Interview (04.11.2004)

Question : La plupart des pays européens se sont dotés de médiateurs nationaux, souvent appelés « ombudsmen », pour résoudre les conflits entre leurs administrations et leurs citoyens. En quoi consistent les « médiateurs régionaux », et que peuvent-il apporter de plus aux citoyens ?

Yavuz Mildon : Plusieurs pays, comme l’Allemagne, la Belgique, la Bosnie-Herzégovine, la Russie, la Suisse, l’Espagne ou le Royaume-Uni ont mis en place des médiateurs régionaux, qui interviennent lorsque le litige porte sur un domaine de compétence de la région concernée, comme par exemple le logement, les transports ou la santé. Les activités des médiateurs régionaux s’articulent bien sûr avec celles des médiateurs nationaux, afin que l’ensemble des actes et des comportements de toutes les administrations puisse faire l’objet d’une médiation. Comme les régions ont de plus en plus de compétences, il est beaucoup plus simple de régler les litiges qui les concernent au niveau régional, plutôt que de se tourner vers une médiation à l’échelon national, forcément plus éloigné. En outre, le médiateur régional illustre la proximité entre la région et les citoyens.

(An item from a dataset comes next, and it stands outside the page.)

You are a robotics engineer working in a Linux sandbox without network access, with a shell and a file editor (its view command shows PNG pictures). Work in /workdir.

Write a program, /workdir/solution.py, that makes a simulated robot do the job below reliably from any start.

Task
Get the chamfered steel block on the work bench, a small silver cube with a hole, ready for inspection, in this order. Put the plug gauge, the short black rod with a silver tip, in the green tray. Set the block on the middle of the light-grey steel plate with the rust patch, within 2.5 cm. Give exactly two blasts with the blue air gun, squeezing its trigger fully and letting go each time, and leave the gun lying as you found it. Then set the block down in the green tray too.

Question : Vous appelez toutes les régions d’Europe à se doter de tels médiateurs. Mais cette formule peut elle vraiment se généraliser sur l’ensemble du continent ?

Yavuz Mildon : Le fait qu’un pays soit centralisé ne s’oppose pas à la mise en place de médiateurs régionaux, bien au contraire. La Turquie, qui n’est pas un Etat fédéral, s’apprête à les instituer, et chaque pays peut faire de même, en tenant compte de ses spécificités. Nous souhaitons que, parallèlement au développement de la fonction de médiateurs régionaux, ceux-ci se réunissent sous la forme d’un réseau européen chargé de promouvoir leur rôle. Les médiateurs régionaux ont beaucoup à apporter, non seulement aux citoyens, mais aussi aux autorités régionales elles mêmes, par exemple en les informant de leurs droits et de leurs devoirs.

Question : Au cours de sa session d’automne, la Chambre des Régions débattra également de la Charte européenne de l’autonomie régionale : la promotion des médiateurs régionaux permettra-t-elle de faire avancer ce dossier ?

Yavuz Mildon : Nous avons du mal à comprendre que certains pays, déjà dotés des outils nécessaires à la décentralisation, continuent de s’opposer farouchement à cette Charte. Je pense que les médiateurs régionaux, à la fois symboles et acteurs de la décentralisation, illustrent la compétence et le travail des régions et peuvent faciliter les rapports entre celles-ci et les Etats : ils contribueront donc aussi à mieux faire connaître et accepter la Charte.